Cependant, ce que fait l’Arabie saoudite ne se limite pas à la situation économique. En tant qu’experts tels que Reiche et le chercheur sportif Stanis Elsborg ont fait remarquerL’Arabie saoudite, comme de nombreux pays à travers le monde, considère le sport comme une opportunité d’exercer une “puissance douce”. Les analystes des relations internationales font parfois la distinction entre la «puissance dure» d’un pays, sous la forme de sa puissance militaire et de sa richesse, et sa «puissance douce», qui est un large parapluie pour décrire son «pouvoir d’attraction». Pensez à l’influence culturelle d’un pays à travers le cinéma, la musique et l’art, ainsi qu’à sa puissance diplomatique — sa capacité à persuader et à former des alliances avec d’autres pays. Le sport fait partie de ce cache plus large d’activités culturelles grâce auxquelles un pays peut projeter une image plus agréable de lui-même dans le monde, ce qui non seulement aide l’économie, mais peut également la rendre plus influente pour déterminer à quoi ressemble le monde. Ce n’est pas quelque chose que seuls les pays autoritaires font ; c’est quelque chose que les pays démocratiques font tout le temps, à travers des événements comme l’accueil des Jeux olympiques et l’utilisation de leurs cérémonies d’ouverture pour raconter une histoire fascinante sur eux-mêmes.

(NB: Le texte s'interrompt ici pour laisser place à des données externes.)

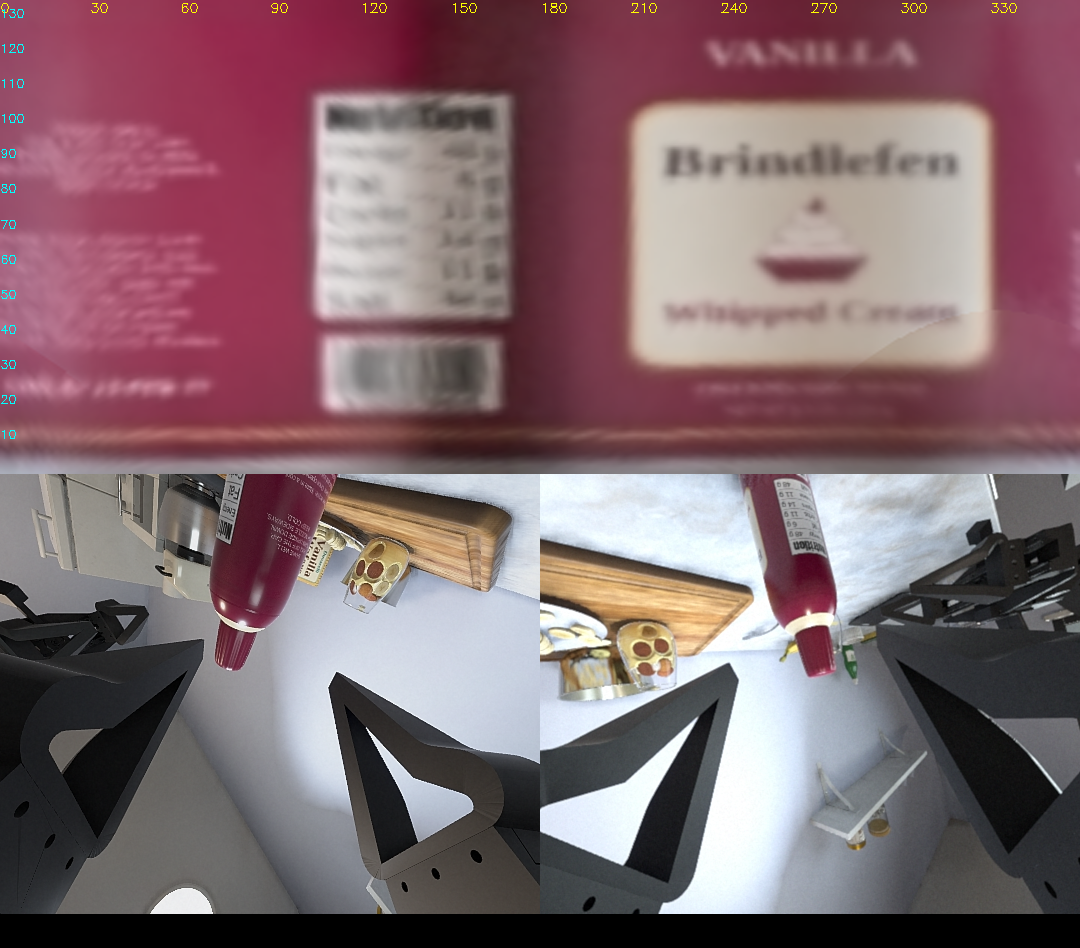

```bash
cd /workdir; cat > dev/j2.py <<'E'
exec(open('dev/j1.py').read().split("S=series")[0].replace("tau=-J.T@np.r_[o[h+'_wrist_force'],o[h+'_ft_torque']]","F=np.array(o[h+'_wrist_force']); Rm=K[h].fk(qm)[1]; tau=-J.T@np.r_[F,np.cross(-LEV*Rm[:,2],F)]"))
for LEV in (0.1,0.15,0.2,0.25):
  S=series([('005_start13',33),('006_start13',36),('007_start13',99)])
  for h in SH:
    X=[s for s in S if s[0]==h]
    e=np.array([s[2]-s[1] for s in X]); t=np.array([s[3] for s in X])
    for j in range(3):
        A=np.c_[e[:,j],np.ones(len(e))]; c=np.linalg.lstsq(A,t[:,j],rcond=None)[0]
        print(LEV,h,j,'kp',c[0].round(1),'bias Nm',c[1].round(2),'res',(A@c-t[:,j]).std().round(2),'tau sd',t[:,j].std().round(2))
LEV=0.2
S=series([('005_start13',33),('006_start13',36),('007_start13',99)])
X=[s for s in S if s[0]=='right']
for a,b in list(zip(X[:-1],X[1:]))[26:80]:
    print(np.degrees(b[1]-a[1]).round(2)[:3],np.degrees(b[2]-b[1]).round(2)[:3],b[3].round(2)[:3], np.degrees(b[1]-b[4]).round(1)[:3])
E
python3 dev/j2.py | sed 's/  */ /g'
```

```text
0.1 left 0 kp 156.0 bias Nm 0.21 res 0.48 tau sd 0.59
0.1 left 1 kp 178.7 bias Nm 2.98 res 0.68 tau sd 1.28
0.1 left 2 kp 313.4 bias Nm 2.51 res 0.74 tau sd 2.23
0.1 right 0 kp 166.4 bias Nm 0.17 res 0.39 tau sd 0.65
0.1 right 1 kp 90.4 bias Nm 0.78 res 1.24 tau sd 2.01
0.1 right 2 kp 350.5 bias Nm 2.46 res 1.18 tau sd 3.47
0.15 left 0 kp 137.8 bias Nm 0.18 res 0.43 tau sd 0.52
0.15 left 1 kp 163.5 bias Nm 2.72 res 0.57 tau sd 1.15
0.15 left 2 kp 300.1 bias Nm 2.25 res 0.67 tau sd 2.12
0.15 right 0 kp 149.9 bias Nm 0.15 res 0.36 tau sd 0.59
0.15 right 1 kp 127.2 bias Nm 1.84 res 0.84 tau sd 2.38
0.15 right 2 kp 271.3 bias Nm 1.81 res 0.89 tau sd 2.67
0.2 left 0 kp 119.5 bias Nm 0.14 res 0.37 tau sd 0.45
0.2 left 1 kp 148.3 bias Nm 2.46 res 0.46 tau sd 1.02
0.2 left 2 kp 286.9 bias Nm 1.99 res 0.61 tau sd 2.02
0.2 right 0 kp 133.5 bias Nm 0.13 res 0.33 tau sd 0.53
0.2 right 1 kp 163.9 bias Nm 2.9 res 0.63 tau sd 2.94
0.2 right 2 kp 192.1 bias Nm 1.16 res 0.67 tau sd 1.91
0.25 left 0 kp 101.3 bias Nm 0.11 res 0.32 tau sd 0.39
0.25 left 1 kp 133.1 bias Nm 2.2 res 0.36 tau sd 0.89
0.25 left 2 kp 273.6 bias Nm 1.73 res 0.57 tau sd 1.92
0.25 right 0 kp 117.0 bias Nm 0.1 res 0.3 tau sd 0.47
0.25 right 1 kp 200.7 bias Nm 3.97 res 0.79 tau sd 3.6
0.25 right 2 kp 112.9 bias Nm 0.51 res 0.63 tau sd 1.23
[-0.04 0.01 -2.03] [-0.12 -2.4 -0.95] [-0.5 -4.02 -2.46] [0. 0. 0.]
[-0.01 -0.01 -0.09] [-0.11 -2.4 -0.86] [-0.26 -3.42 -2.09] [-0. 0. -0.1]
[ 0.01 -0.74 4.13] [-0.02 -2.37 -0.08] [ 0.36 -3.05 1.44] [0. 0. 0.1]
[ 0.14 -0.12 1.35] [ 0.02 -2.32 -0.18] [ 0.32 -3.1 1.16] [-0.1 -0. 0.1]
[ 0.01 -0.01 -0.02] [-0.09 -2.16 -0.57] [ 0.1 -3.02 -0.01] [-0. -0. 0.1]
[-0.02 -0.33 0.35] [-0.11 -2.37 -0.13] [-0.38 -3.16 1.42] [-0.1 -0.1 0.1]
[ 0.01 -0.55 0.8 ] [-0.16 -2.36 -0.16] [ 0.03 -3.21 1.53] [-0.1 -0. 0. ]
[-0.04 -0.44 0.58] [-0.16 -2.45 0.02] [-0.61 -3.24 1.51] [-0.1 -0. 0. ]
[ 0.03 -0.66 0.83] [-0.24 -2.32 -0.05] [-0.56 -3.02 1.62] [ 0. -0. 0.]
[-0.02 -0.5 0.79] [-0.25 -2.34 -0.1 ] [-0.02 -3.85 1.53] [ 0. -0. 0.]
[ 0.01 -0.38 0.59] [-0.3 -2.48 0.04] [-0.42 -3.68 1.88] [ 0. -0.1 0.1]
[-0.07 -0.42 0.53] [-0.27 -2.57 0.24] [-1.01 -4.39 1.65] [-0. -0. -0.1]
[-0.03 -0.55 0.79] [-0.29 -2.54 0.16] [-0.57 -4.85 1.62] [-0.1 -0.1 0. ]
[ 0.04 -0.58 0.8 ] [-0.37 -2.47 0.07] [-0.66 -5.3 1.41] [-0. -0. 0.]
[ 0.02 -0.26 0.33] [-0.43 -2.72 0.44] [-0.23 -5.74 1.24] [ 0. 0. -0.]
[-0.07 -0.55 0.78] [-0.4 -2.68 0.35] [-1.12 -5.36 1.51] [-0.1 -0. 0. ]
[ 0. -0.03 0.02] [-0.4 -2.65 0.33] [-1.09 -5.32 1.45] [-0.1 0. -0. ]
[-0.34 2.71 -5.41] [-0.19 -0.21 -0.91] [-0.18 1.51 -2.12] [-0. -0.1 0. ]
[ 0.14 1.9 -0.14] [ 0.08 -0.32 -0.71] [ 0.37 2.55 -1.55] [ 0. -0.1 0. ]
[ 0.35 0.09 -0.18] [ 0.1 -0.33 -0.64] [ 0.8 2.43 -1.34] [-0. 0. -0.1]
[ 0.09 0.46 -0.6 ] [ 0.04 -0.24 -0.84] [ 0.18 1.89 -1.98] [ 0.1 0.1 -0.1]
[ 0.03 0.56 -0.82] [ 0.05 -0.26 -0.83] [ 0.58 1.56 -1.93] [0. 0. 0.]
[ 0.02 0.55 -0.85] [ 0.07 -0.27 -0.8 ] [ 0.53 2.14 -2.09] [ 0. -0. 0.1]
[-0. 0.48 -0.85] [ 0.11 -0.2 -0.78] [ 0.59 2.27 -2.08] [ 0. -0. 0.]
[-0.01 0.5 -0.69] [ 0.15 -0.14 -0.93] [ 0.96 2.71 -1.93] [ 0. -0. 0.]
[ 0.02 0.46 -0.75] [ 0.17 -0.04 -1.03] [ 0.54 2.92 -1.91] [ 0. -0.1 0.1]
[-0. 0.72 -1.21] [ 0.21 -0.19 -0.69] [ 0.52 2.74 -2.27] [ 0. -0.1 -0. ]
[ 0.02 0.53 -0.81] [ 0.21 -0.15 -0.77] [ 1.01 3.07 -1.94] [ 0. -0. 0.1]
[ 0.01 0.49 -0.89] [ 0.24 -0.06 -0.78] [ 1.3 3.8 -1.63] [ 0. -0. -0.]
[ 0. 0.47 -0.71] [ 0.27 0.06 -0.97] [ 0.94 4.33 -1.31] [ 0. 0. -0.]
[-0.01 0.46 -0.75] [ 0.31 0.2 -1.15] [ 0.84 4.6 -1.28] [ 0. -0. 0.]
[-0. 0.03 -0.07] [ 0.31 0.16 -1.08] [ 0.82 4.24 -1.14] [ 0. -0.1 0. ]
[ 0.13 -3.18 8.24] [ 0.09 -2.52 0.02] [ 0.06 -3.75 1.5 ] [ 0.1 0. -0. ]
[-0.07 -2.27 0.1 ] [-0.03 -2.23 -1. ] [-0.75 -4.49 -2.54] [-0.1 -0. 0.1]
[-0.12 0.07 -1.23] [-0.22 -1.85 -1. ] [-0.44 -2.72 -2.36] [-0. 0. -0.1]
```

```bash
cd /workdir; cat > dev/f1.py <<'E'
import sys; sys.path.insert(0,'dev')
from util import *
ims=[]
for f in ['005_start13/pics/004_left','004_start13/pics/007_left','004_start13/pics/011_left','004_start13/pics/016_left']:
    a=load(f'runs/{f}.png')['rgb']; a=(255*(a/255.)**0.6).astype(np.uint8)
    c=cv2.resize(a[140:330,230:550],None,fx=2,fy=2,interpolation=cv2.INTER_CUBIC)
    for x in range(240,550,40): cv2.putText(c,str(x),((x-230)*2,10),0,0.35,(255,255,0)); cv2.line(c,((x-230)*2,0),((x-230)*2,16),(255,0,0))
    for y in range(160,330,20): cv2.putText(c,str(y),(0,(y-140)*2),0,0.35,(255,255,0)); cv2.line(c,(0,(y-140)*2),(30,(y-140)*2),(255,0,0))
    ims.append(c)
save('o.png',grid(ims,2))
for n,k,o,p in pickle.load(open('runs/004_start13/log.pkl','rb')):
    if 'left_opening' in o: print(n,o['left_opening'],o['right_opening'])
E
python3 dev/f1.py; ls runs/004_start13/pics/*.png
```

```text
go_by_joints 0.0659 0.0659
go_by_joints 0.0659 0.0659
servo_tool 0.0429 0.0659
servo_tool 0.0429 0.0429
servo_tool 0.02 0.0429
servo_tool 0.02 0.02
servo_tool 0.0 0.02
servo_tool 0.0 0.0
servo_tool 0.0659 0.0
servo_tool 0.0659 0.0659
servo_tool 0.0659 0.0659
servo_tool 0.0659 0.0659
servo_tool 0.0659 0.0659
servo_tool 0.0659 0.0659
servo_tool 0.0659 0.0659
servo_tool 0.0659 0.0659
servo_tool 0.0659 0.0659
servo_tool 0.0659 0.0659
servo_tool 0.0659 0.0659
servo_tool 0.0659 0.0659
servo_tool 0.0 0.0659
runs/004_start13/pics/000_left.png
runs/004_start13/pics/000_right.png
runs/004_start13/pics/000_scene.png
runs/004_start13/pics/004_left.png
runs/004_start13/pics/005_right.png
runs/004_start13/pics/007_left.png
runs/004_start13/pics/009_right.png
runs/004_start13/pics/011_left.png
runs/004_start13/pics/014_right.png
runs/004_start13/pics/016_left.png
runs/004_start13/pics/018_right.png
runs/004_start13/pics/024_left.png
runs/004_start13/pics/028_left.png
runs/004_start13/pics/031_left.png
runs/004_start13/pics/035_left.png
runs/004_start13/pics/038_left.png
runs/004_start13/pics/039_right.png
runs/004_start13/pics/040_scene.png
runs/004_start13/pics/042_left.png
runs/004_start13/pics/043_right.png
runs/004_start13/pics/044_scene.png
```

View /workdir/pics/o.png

Le sport peut créer des opportunités diplomatiques cruciales pour que les pays redorent leur image. Considérez que lors de cette Coupe du monde, les États-Unis ont envoyé leur plus haut diplomate, le secrétaire d’État Antony Blinken, au Qatar. Il loué Les « progrès » du Qatar en matière de droits des travailleurs après des années de rapports sur le traitement brutal par le Qatar de ses travailleurs de la construction nés à l’étranger lors de la Coupe du monde. Le résultat final pour le Qatar était qu’il ressemblait à un plus grand joueur sur la scène mondiale, et le tournoi a créé une opportunité pour les États-Unis et le Qatar de développer leurs relations. Peut-être que l’Arabie saoudite espère des liens plus solides avec une future Maison Blanche républicaine après avoir organisé des tournois de golf LIV sur les terrains de golf de l’ancien président Donald Trump.
L’Arabie saoudite espère-t-elle blanchir son image et se laver de ses divers péchés en jetant de l’argent dans le sport ? Je dirais que oui. Mais ce n’est pas seul Faisant cela. Le sport fait partie d’une stratégie plus large du pays essayant de devenir un acteur plus riche et plus puissant sur la scène mondiale, ce que veulent la plupart des pays.
En fin de compte, le plus gros problème n’est pas l’utilisation du sport comme outil politique. C’est presque universel. Notre objection devrait porter sur les choses de fond que l’Arabie saoudite fait mal – son traitement des femmes, de ses travailleurs invités, du Yémen, des dissidents. Aucune diplomatie culturelle de l’Arabie saoudite ne change l’importance de ces questions ou ne diminue la nécessité de les critiquer.